The construction of a building is fascinating to watch, as the symbiosis between man and machine turns what seem to be scattered piles of material into architecture. But before the tools of construction ever arrive on the site, the architect wields a different set of tools to design, develop, and document the building-to-be. The history of these drawing tools is one of invention and innovation. In a profession increasingly dominated by the computer, earlier tools—from the compass to the helicograph, ellipsograph, and volutor; from perspective charts to slopes and batters; from Mylar to modeling clay—are beautiful artifacts of a bygone day. Along with historical objects, the National Building Museum has collected wooden models by Frank Gehry and hand-drawn sketches by Tod Williams, showing that the tools of the imagination are still very much a part of architectural design.

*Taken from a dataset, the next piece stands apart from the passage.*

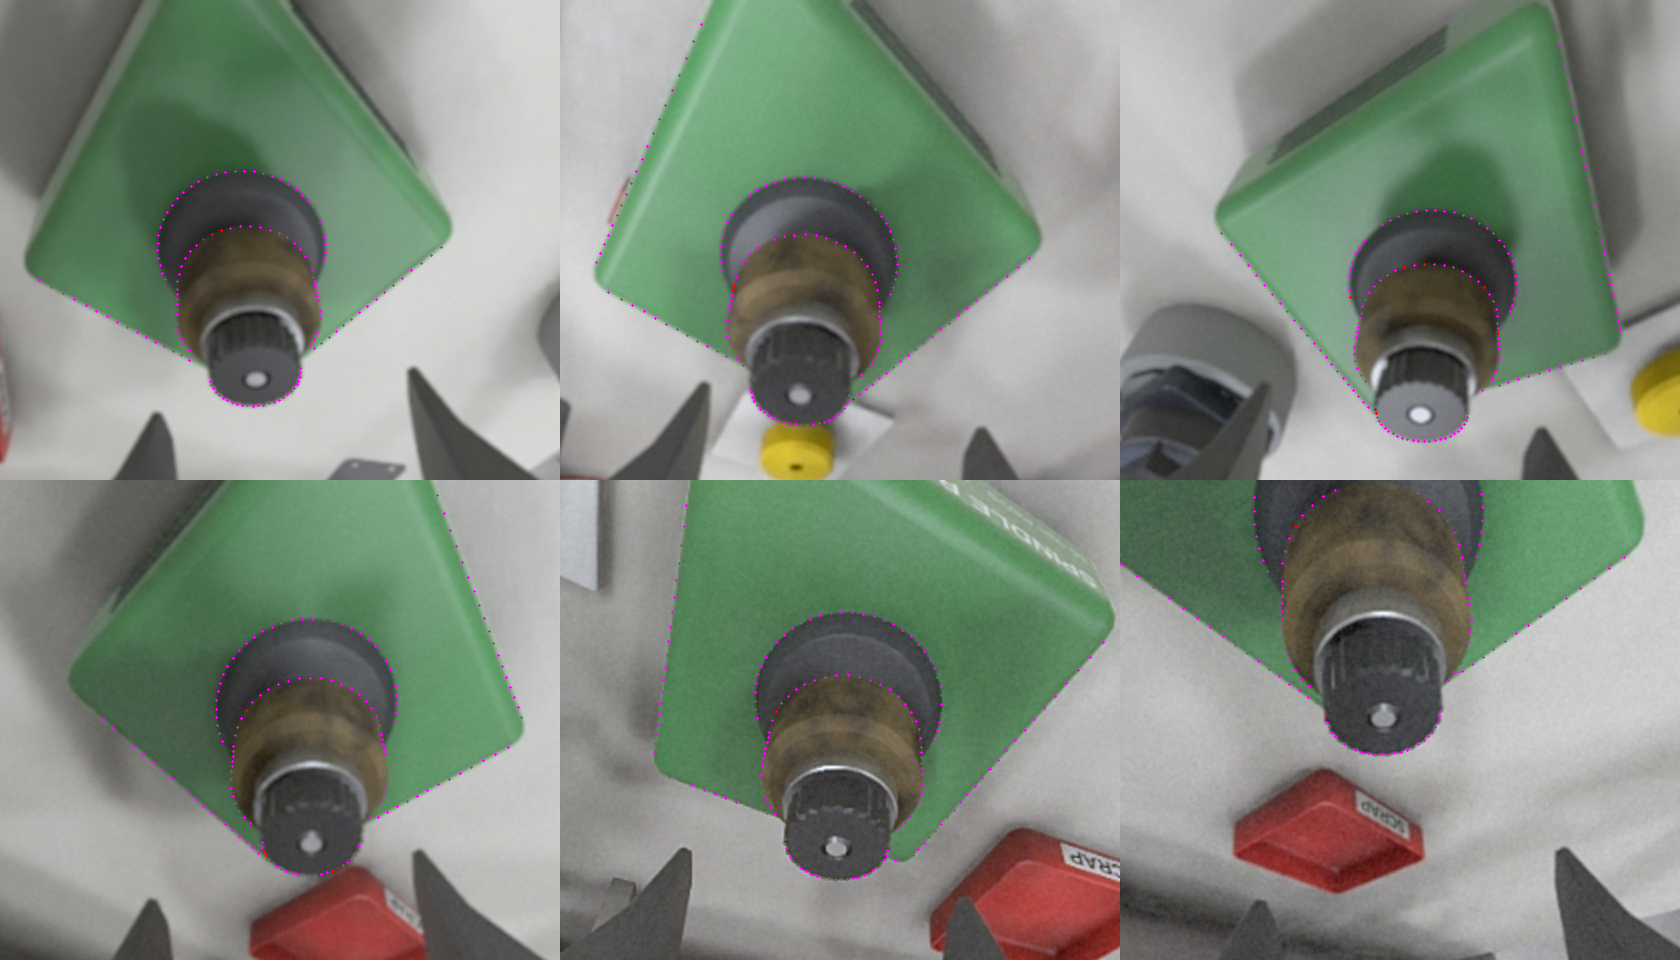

Covering 250 years of design tools and technologies,
Tools of the Imagination: Drawing Tools and Technologies from the Eighteenth Century to the Present takes a revealing look at how architects have produced the drawings, models, renderings, and, now, animations that show us the promise of what might be built. The book includes a wide array of these tools as well as drawings, renderings, and sketches from well-known architects such as Frank Lloyd Wright, Ludwig Mies van der Rohe, and I. M. Pei.
Susan C. Piedmont-Palladino is an architect and an associate professor of architecture at Virginia Tech. Her book, Devil's Workshop: 25 Years of Jersey Devil Architecture, was published by Princeton Architectural Press.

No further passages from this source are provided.